Denali is a prime location for the study of geohazards, with over 20,000 feet (6,000 m) of topographic relief, 1,400 square miles (3,700 km2) of glaciers (Loso et al. 2014), active tectonics, and widespread permafrost. A focus on geohazards is most relevant for the 92-mile (148-km) road that visitors and staff use to access the park. In 2017, Denali had approximately 600,000 visitors, resulting in $632 million in visitor spending, 8,150 jobs, and $924 million in general economic output (Denali National Park and Preserve 2018). As a result, Denali and the road represent a major economic engine for the region.

map showing location of the Denali park road.
Figure 1. Shaded-relief map of Denali National Park and Preserve outlined in green, black line Denali Park Road, red line George Parks Highway. Inset map shows location of park (green boundary) in Alaska.

In Denali, geohazards include earthquakes, landslides, rockfall, debris (mud) flows, glacier outburst floods, ice and snow avalanches, river erosion/deposition, and others (Capps et al. 2017). While ice and snow avalanches have killed at least 49 mountaineers since 1976 and injured many others (Wright and Chenoweth 2012), landslides, rockfalls, and debris flows are the source of greatest concern because they have repeatedly blocked and damaged the Denali Park Road (hereafter “road,” Figure 1) and threatened the safety of visitors and staff. For example, the Igloo landslide has blocked the road numerous times, once for four days (Figure 2). Thankfully, these events have occurred in September and October, after Denali’s busy summer season. However, the 2016 Eagle’s Nest landslide occurred in July during the park’s busy season. This landslide blocked the road completely for four days and limited traffic for six more (Figure 3).

A large landslide covers a road.
Figure 2. Photograph of the 2013 Igloo landslide. Two people circled for scale. Road grade bench indicated by dashed orange line.
A landslide snakes down the hillside.
Figure 3. Photograph of the 2016 Eagle’s Nest landslide. Yellow dotted line delineates the landslide margins. The slide originated beyond the bottom right of image. Note two front loaders with seven-cubic-yard (five-cubic-meter) buckets on road near top center.

Risk management associated with geohazards varies depending on location. In the backcountry, particularly for mountaineers, individuals and teams generally must mitigate their own risks. Much of the allure of mountaineering is to combat and survive the often harsh and challenging environment. By contrast, in developed areas, there is an expectation that parks maintain a safe environment for visitors and staff. This is accomplished by managing visitor access and through education.

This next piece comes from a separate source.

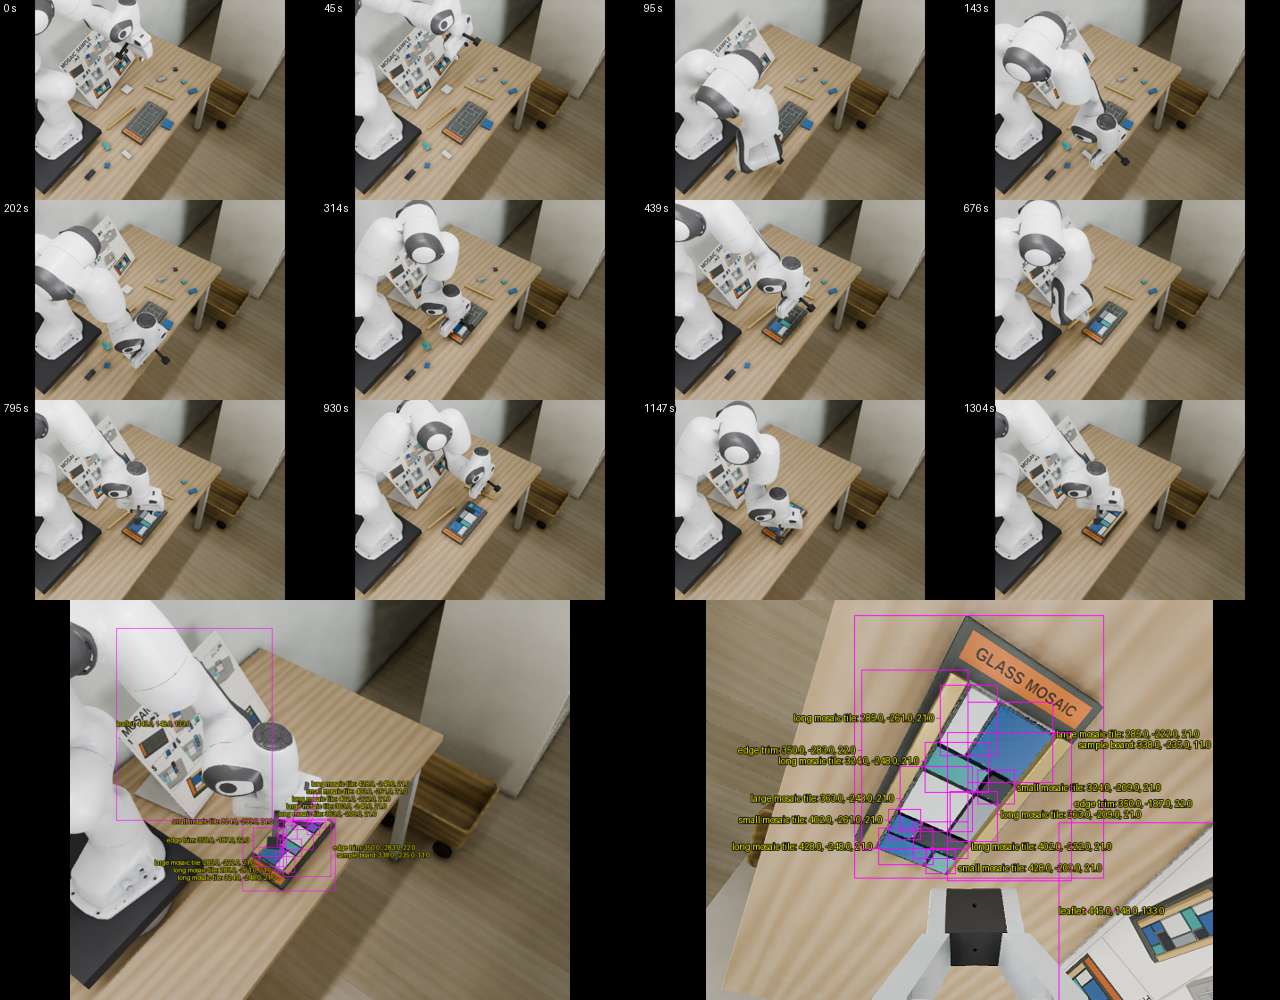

The Denali road is a front-country environment. The Alaska Road Commission (ARC) constructed the road between 1922 and 1938 to provide access for park visitors and staff and as a haul road for mining activities. Because of this dual purpose, the ARC had to adapt their methods from creating a series of tangents to the aesthetic design standards of the National Park Service (NPS). NPS standards required blending the road into the natural landscape so that the act of driving would be more interesting (Mathews et al. 2019). The State of Alaska and the NPS have nominated the current road alignment for listing in the National Register of Historic Places. Traffic on the road is restricted, with most visitors traveling in buses driven by highly trained staff. All other drivers are required to watch a Denali-specific training video that provides information about how to travel the road safely.

Influential Processes

Tectonics and climate greatly influence Denali’s geohazards. Plate tectonics motion creates the high topographic relief of the Central Alaska Range. High relief, in turn, creates slopes conducive to landslides, debris flows, and rockfall. Earthquakes occur daily in Denali, but most are too small for people to notice. Several are felt each year, particularly in the Kantishna area. More rarely, a large event occurs. For example, a M 7.9 earthquake struck 19 miles (30 km ) east of the park on November 2, 2002 (Alaska Earthquake Center 2016). This earthquake released more energy than all earthquakes in the lower-48 states over the previous 30 years combined (M. West, personal communication, June 15, 2015). The Alaska Earthquake Center, the U. S. Geological Survey (USGS), and various academic institutions lead research efforts on earthquakes and an extensive body of information is available on this topic. Earthquakes are particularly important because they can trigger landslides, debris flows, rockfall, and other associated hazards.

While they present challenges, these processes create many of the landscapes that we enshrine in national parks. For example, without earthquakes, there would be no mountains. Without mountains, there would be no Dall’s sheep (important for Denali’s foundation) or world-class scenery. Without sheep and scenery there would be no Denali. As Robert Sterling Yard (who cofounded the National Parks Conservation Association with Stephen Mather) stated, “Geology is the anatomy of scenery.” Denali’s geologic backbone draws many people to seek solace and test their outdoor skills in a rugged landscape.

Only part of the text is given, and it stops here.